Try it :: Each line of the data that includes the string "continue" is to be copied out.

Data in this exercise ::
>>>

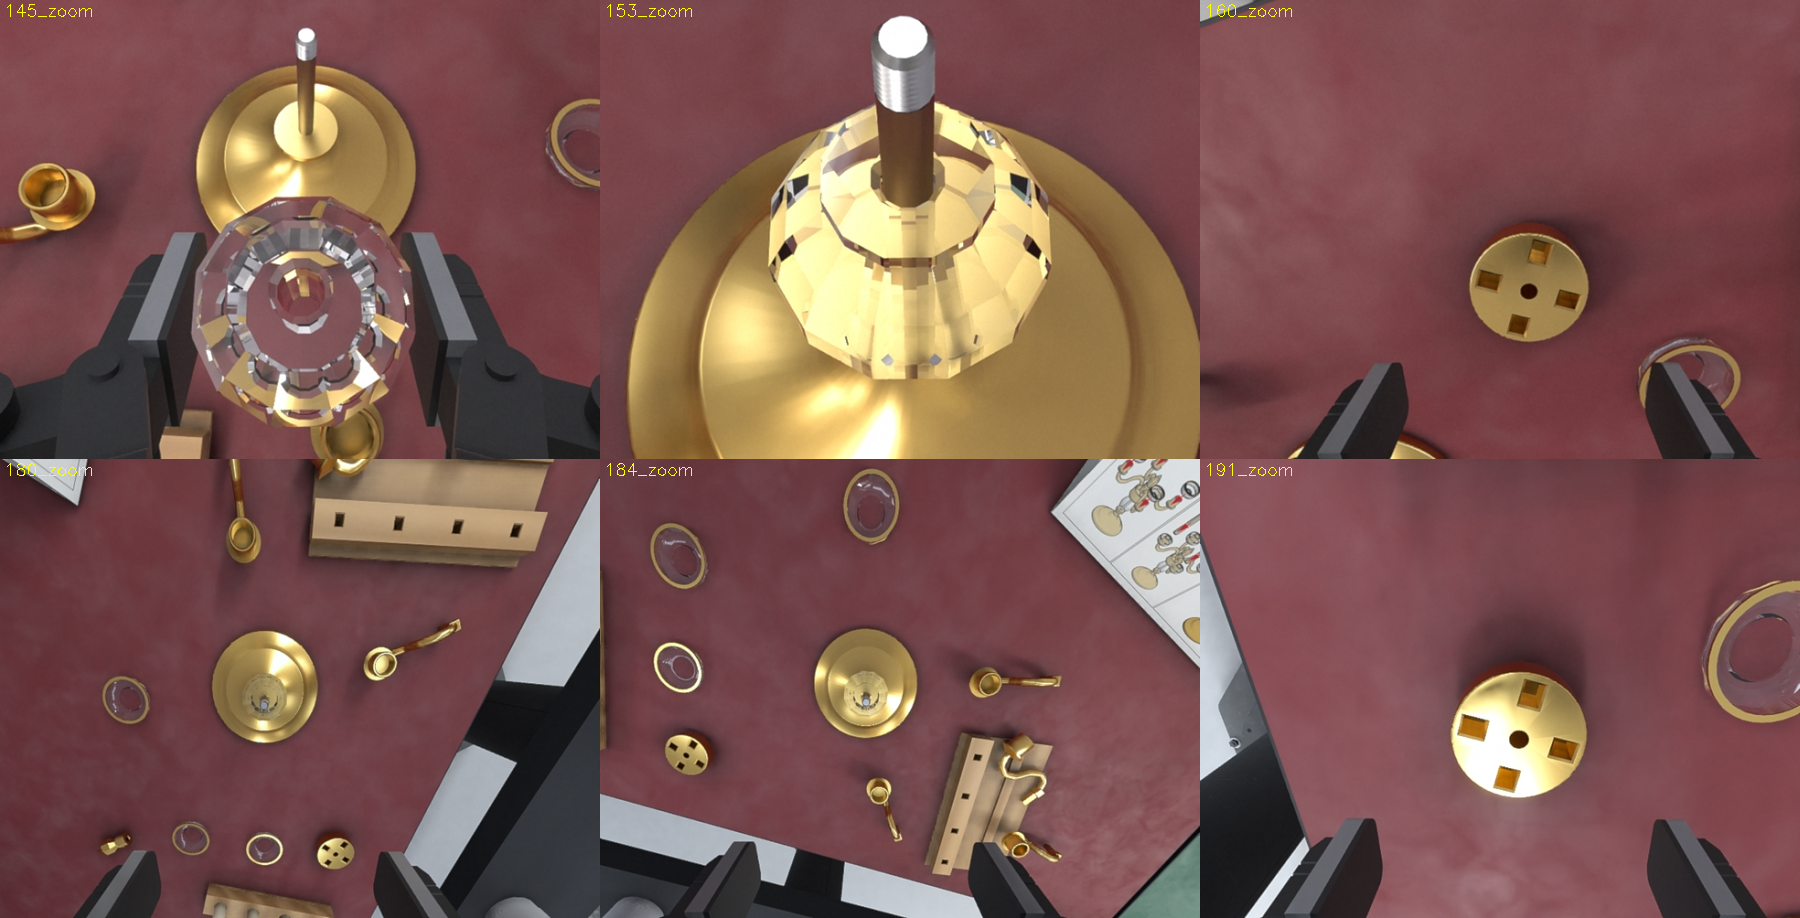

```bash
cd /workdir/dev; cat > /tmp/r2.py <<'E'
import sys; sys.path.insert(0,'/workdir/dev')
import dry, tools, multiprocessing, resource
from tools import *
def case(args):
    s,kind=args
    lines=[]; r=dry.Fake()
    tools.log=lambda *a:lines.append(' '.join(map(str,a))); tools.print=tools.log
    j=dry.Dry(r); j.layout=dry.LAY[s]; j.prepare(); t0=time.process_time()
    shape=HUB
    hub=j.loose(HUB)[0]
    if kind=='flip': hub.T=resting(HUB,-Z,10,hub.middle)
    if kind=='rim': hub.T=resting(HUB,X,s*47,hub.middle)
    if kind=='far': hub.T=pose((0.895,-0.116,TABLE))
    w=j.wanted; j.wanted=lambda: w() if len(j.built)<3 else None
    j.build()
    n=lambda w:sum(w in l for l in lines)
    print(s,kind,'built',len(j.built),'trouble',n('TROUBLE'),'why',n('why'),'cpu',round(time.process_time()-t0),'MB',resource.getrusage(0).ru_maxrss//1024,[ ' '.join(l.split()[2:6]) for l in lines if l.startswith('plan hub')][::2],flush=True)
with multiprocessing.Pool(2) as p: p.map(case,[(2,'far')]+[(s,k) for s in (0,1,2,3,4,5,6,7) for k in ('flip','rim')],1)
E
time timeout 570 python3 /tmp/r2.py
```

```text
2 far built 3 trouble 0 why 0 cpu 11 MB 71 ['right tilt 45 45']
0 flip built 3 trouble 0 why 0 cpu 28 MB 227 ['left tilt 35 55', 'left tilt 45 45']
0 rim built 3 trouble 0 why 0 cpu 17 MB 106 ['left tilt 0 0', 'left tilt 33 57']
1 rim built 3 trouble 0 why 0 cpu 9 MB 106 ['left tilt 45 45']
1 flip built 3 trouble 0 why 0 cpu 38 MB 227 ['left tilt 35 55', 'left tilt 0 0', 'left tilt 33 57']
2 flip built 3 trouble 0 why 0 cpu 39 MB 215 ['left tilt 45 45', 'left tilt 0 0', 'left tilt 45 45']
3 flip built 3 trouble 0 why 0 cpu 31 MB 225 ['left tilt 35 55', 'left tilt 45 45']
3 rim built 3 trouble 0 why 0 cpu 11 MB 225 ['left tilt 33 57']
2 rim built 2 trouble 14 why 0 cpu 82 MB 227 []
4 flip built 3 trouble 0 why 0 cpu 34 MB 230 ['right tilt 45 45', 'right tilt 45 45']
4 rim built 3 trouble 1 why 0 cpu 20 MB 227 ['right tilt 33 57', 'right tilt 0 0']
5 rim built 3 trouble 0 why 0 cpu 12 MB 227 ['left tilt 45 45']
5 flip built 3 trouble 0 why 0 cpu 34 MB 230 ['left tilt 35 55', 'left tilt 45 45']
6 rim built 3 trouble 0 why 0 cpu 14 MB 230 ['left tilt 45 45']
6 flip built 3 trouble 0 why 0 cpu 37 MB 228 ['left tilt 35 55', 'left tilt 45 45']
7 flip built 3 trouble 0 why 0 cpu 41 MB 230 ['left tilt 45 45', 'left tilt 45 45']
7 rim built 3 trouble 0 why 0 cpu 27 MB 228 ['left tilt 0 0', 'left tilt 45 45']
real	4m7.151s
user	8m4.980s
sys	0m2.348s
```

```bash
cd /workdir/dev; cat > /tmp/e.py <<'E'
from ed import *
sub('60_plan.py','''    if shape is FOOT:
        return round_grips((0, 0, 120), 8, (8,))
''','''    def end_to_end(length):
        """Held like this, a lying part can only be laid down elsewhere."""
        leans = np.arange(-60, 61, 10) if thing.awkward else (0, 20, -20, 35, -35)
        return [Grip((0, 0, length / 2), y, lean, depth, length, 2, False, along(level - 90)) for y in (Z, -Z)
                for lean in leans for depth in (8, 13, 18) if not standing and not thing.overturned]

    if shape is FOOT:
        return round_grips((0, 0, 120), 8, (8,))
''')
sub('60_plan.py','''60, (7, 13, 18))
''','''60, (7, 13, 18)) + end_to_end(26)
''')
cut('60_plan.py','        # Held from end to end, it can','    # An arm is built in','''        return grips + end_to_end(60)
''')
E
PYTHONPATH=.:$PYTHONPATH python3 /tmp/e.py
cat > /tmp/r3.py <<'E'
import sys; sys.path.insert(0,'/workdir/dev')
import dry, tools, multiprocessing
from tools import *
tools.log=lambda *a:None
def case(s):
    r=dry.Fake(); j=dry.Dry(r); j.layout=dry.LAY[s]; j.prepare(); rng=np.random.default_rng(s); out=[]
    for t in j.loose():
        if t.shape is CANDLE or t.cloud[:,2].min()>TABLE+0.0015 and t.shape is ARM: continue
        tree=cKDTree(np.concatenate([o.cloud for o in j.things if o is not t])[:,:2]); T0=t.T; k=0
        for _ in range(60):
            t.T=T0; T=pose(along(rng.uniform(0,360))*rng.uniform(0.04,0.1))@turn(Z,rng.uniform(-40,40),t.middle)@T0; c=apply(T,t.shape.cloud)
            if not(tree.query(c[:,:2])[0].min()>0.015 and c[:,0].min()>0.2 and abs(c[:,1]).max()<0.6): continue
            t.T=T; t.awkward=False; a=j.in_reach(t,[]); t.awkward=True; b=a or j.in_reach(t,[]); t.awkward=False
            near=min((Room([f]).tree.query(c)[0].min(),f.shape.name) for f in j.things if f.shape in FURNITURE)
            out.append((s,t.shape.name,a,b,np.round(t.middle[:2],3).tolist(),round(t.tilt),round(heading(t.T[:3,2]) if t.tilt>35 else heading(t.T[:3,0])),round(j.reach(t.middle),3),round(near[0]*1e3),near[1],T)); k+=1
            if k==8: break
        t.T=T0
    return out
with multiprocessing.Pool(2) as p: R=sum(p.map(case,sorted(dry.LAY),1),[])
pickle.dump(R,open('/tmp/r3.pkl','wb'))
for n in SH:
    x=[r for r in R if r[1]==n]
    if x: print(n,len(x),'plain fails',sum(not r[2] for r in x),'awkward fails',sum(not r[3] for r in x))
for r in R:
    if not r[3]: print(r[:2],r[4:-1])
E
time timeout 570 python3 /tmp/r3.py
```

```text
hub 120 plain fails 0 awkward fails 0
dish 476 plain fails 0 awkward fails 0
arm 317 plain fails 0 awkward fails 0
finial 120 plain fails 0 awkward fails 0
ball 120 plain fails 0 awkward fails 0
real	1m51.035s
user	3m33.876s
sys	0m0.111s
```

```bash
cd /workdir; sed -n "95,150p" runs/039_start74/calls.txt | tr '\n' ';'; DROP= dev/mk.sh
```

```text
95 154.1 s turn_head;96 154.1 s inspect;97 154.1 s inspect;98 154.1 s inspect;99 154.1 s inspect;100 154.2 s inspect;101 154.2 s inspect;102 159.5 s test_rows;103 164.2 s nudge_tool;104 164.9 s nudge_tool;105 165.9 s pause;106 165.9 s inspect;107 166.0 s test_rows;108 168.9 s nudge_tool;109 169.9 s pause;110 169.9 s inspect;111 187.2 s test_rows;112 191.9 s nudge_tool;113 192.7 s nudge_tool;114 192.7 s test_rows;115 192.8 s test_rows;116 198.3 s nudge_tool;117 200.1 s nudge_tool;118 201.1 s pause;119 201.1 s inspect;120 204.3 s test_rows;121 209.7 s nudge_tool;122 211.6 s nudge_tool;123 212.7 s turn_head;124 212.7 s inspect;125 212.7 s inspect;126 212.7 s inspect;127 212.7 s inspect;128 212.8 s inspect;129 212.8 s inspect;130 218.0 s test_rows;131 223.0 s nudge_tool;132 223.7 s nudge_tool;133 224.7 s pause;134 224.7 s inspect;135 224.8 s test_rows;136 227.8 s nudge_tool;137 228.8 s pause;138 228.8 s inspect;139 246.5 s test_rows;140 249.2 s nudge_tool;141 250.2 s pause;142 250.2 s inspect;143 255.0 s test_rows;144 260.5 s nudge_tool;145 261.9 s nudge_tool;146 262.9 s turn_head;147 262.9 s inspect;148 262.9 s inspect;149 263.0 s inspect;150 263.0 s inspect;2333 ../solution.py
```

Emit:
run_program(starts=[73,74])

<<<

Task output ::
        if t.shape is CANDLE or t.cloud[:,2].min()>TABLE+0.0015 and t.shape is ARM: continue
            if not(tree.query(c[:,:2])[0].min()>0.015 and c[:,0].min()>0.2 and abs(c[:,1]).max()<0.6): continue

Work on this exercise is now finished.